Таким образом Тито не мог узнать содержимого шкатулки, в которой заключалось прошлое Калантан.
Мод была знакома с одним чиновником из префектуры, занимавшим высокое положение и отличавшимся очень маленьким ростом, который ходил выпятивши грудь и откинув назад голову, поэтому напоминал собой ложечку в профиль.
Ей представили также молодого хирурга, претендента на кафедру доцента при Сорбонне и автора выдающегося сочинение по хирургической и терапевтической медицине.
Молодой хирург, который осматривал прекрасную танцовщицу не с научной точки зрения, а в качестве любителя, заверил ее, что у нее все в совершенном порядке и на своем месте.

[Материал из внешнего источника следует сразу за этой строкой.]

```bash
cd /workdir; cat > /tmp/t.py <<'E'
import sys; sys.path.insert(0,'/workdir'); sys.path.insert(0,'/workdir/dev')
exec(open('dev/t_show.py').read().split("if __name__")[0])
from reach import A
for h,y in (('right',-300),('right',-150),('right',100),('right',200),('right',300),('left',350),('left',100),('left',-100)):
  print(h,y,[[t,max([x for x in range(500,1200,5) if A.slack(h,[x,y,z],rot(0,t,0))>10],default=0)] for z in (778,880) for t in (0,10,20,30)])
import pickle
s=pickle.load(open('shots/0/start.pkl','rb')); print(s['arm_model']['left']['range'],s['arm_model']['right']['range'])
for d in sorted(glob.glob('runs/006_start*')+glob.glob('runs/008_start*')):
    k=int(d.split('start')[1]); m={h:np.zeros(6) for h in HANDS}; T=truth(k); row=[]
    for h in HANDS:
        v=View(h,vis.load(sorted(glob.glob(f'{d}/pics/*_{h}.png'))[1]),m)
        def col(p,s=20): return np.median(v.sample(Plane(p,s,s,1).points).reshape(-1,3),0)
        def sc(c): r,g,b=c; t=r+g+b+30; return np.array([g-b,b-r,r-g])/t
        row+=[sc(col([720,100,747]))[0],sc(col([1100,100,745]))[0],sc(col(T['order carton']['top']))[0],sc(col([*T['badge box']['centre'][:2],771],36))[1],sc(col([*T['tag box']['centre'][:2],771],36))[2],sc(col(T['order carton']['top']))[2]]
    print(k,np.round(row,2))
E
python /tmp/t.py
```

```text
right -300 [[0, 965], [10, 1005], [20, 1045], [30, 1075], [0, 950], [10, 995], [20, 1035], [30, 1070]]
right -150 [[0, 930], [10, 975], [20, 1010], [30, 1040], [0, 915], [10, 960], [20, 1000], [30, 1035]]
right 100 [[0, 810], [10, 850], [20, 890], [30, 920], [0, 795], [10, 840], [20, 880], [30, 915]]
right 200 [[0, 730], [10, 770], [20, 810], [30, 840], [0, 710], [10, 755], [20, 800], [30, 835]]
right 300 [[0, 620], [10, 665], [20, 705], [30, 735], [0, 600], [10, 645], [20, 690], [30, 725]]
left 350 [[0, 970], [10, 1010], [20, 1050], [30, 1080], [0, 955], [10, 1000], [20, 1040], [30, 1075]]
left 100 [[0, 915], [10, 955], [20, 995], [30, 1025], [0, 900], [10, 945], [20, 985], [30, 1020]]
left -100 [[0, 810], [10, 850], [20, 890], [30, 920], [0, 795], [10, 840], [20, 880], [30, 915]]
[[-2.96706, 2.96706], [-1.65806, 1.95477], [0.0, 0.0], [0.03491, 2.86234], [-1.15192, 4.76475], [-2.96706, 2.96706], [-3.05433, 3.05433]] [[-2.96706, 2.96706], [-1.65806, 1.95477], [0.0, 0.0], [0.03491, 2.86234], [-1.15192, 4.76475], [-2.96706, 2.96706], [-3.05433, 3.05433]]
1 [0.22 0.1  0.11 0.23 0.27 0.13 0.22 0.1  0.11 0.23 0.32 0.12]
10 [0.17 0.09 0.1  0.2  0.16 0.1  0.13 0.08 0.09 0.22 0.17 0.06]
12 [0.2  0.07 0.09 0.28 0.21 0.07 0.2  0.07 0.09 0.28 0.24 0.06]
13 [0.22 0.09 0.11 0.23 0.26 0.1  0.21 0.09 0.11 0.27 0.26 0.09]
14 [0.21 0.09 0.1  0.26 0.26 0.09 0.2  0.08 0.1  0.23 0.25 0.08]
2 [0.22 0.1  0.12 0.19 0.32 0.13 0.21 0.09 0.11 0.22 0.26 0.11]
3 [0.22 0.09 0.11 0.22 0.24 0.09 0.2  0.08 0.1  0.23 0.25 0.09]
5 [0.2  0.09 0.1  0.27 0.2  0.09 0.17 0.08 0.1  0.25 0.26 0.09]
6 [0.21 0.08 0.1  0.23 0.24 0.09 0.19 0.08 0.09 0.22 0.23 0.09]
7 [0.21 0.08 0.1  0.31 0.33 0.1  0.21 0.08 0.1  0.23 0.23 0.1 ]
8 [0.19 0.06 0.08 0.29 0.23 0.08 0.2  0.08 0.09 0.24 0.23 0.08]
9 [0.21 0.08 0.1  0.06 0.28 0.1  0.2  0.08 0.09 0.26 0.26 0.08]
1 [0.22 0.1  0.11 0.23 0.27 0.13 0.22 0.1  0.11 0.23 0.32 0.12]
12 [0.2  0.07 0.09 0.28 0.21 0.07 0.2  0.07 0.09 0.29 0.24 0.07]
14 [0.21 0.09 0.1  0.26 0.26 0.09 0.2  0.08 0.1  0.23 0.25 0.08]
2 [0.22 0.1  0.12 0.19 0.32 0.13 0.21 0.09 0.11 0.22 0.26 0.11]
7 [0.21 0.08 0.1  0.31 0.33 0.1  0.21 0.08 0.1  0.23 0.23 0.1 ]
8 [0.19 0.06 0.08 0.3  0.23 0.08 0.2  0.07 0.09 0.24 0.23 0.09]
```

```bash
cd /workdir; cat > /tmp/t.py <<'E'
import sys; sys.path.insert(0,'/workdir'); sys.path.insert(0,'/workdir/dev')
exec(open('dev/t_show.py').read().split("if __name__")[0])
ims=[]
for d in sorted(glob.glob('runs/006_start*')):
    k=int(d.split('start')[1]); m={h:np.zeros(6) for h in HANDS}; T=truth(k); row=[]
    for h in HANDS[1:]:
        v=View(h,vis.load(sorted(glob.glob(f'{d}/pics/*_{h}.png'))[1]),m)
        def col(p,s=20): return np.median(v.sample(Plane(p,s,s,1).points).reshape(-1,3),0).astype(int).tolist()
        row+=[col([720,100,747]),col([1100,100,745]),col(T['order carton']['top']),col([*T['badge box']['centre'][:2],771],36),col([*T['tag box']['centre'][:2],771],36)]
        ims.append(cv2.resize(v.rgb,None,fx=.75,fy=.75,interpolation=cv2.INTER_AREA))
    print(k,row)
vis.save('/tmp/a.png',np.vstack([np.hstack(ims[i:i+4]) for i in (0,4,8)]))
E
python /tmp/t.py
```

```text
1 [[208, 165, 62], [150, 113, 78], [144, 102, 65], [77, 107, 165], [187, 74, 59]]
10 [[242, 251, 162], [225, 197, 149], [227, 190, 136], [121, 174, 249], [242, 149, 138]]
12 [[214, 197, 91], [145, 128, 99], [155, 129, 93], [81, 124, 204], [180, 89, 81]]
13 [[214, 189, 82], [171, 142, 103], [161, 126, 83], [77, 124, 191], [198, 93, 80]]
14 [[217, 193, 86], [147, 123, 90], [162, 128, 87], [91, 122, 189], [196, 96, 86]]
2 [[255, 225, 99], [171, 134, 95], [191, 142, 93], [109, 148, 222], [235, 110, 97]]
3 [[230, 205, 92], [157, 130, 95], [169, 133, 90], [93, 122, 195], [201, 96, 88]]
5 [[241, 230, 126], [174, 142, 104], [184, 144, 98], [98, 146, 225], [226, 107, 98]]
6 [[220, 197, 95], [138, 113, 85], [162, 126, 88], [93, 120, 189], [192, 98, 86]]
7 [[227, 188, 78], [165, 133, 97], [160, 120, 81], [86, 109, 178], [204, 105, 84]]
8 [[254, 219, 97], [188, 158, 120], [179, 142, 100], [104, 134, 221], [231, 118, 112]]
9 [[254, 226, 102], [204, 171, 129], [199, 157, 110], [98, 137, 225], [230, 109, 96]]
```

Он поставил даже диагноз, что при некоторой неосторожности она может стать прекрасной матерью.
Но танцы и материнство не могут идти рука об руку.
Чиновник префектуры, который очень дорожил своим спокойствием, убедительно просил ее ни в коем случае не забеременеть. Но она успокоила его, что на всякий случай у нее есть под рукой молодой хирург, автор выдающегося сочинения по хирургической и терапевтической медицине.
Судя по наружному виду, никто не поверил бы, что этот юный доктор, с выражением трубадура на олеографии, был в состоянии вырезывать рак, делать кесарево сечение или удалять матку.
Оказывается, он был способен и на это!
Он специализировался на операциях, которые довольно часто делаются в Вене, Берлине, Париже, а в последнее время и в других больших городах. Операция, которую доктор с невинными, детскими глазами делает без ассистента, в течение одного часа, включая сюда стерилизацию инструментов и мытье рук. И довольствовался за эту маленькую операцию десятью тысячами франков. С Мод же взял вдвое больше, потому что знал, что гонорар будет заплачен ему высоким чиновником из префектуры, любившим Мод и спокойствие, который, чтобы не будить из розовых снов неведение своих детей, прибавил даже несколько тысячных билетов.